Things are starting off smoothly. We've had a productive couple of days, though it will take a while to get into a true rhythm. I'm also certain that there may well be a 'honeymoon' period with this. I've assured the girls that we'll lean on the Lord and take our days (good ones and bad ones) as they come.



I'm sure that I'll have lots more to reflect on in the days and weeks that follow.

Monday, January 7, 2008

Putting down roots

I've been away for a bit I know. Since our return from New England last week I've been blessed to have had some serious time to reflect and reposition as we head into a another new year.

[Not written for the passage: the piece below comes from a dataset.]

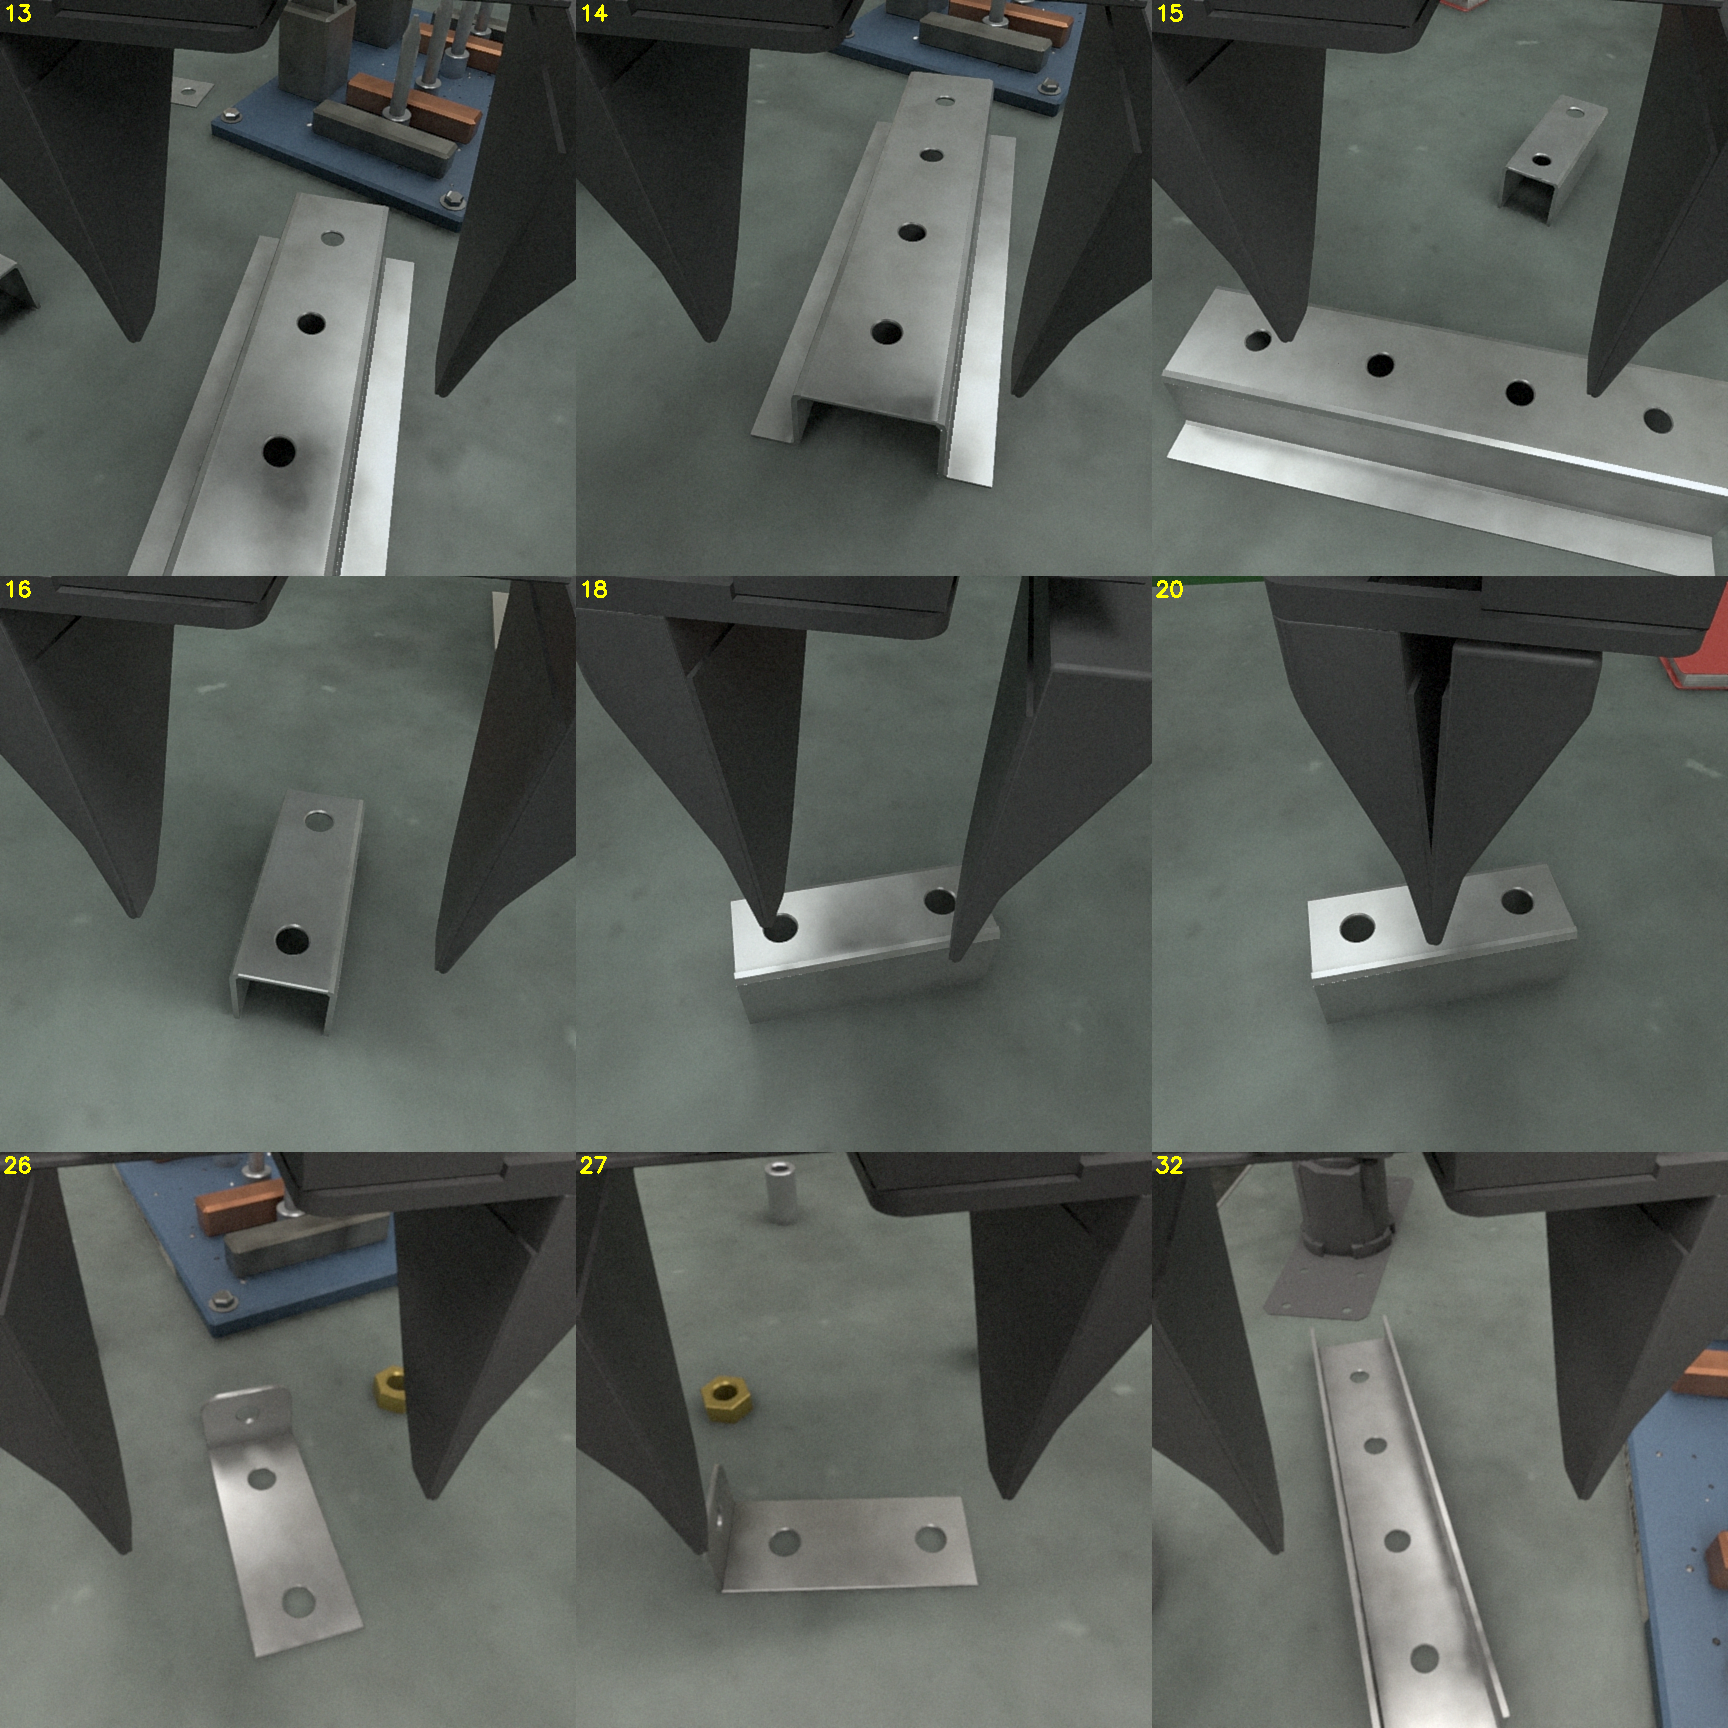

As I look back at the last few years it's easy to see the changes that have happened in our lives, some painful and some so filled with joy. What has been lacking during this time of transition has been a sense of permanency. I've realized lately that we've been rootless for far too long and that has indeed stifled our growth. This is evidenced in many areas of our lives, both physically and spiritually. We have yet to make a permanent home here in Georgia. Although we regularly attend church services, we also have yet to align ourselves with a church family. Although on the surface we've said, "Yes, Lord." we've kept back a piece of ourselves and, more importantly, our hearts.

It's both painful and scary to truly accept that our lives have moved into a new season. We've needed an escape clause, a foot in the past. To truly embrace the Lord's plan for us I know that we need to say goodbye to our former lives and realize that while wonderful, their time has past.

I pray that this year will be marked by growth. I pray that we'll have the courage to follow Him whole heartedly. I pray that we'll trust Him enough to put down roots.